The prescribing agreement can be found in the Appendix.

Prescribing principles - having started treatment

  • Prescribe within safety limits; consider weekly scripts.
  • Meet with the individual regularly to discuss response and side effects.
  • After agreed trial period, stop the drug if patient experiences no improvement.
  • If the patient decides for any reason to stop the medication before the agreed trial period ends, no other drug should be prescribed until that period has elapsed. This should be discussed with the patient before starting the drug and prior to signing the prescribing agreement.

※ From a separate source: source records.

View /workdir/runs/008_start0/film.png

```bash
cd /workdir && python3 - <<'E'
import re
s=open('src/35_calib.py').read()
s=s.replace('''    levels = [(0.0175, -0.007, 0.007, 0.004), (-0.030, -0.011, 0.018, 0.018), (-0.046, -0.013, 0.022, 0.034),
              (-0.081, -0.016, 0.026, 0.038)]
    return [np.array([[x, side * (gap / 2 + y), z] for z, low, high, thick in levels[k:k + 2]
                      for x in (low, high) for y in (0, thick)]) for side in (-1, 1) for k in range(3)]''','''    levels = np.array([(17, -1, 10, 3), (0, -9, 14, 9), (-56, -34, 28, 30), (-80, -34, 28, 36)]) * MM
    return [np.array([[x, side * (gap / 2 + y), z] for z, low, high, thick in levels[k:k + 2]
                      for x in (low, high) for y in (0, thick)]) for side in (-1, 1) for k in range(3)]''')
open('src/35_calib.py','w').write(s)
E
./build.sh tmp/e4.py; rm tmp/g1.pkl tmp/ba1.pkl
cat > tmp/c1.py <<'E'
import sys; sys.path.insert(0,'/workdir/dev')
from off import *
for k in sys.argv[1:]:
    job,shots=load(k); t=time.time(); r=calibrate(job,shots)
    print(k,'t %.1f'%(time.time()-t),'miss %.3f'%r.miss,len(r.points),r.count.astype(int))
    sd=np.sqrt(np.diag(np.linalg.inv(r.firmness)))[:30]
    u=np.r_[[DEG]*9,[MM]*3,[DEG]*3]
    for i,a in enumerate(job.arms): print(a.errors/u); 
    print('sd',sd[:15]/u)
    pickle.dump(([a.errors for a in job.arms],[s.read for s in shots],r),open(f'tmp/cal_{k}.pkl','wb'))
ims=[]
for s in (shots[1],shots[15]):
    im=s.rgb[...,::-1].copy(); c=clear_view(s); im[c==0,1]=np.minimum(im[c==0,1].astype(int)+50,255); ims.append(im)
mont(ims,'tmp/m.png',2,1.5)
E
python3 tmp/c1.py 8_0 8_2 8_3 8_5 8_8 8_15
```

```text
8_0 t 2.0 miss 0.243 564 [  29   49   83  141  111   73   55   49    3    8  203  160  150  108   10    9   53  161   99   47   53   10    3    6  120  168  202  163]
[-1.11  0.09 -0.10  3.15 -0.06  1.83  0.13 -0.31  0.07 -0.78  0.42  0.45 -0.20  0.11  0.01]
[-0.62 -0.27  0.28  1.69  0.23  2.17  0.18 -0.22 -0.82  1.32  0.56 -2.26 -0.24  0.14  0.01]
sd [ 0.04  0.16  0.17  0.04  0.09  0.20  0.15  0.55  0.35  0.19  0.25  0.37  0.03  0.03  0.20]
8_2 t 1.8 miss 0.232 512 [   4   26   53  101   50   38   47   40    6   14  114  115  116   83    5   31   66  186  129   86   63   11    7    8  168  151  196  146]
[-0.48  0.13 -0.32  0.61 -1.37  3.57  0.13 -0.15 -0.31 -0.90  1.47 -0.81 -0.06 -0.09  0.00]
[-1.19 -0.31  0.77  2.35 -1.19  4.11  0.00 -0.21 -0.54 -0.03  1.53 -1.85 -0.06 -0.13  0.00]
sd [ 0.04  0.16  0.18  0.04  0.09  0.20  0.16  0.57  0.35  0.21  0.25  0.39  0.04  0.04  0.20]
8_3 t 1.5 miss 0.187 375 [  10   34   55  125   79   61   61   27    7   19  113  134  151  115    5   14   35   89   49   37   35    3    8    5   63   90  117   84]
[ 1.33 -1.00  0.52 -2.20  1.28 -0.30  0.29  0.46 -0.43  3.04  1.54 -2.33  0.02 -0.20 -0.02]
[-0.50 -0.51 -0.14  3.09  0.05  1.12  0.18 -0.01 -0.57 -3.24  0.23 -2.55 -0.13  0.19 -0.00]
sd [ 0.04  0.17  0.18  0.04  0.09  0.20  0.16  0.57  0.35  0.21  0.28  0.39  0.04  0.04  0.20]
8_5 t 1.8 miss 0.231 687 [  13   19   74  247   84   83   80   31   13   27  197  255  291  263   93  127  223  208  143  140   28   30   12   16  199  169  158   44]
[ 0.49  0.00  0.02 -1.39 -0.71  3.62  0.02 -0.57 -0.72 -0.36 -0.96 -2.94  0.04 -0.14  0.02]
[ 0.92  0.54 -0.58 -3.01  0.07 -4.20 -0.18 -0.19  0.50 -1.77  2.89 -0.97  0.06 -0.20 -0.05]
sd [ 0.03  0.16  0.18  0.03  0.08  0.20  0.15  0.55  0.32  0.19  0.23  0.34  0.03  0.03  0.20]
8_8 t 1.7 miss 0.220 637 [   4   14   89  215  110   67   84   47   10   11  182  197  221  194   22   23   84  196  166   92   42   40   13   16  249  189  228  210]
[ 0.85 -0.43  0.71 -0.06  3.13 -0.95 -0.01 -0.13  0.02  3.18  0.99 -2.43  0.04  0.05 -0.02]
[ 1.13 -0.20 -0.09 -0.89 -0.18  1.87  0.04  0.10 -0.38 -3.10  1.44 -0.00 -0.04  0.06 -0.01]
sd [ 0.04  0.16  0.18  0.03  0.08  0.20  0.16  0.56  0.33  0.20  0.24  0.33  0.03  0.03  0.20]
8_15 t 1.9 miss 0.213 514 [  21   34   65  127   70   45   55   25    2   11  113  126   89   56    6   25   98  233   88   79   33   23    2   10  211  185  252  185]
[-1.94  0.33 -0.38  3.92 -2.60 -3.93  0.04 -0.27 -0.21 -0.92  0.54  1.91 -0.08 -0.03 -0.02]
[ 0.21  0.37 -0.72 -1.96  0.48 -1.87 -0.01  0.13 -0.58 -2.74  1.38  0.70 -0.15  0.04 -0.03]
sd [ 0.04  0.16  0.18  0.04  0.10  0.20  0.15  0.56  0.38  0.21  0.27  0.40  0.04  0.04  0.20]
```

  • At the end of the agreed period, review the self-recorded measure of the target symptom. If the agreed goal is met, continue the medication and regularly review its effect on the agreed treatment target. If the medication ceases to be effective it should be stopped.
  • Change doses gradually as individuals with personality disorder frequently complain of increased sensitivity to side effects and discontinuation effects.
  • Regularly review prescribed medication and aim to stop any unnecessary or ineffective treatments for either the personality disorder itself or any comorbidity.
  • Aim to keep drug treatment at the lowest effective dose for the shortest duration.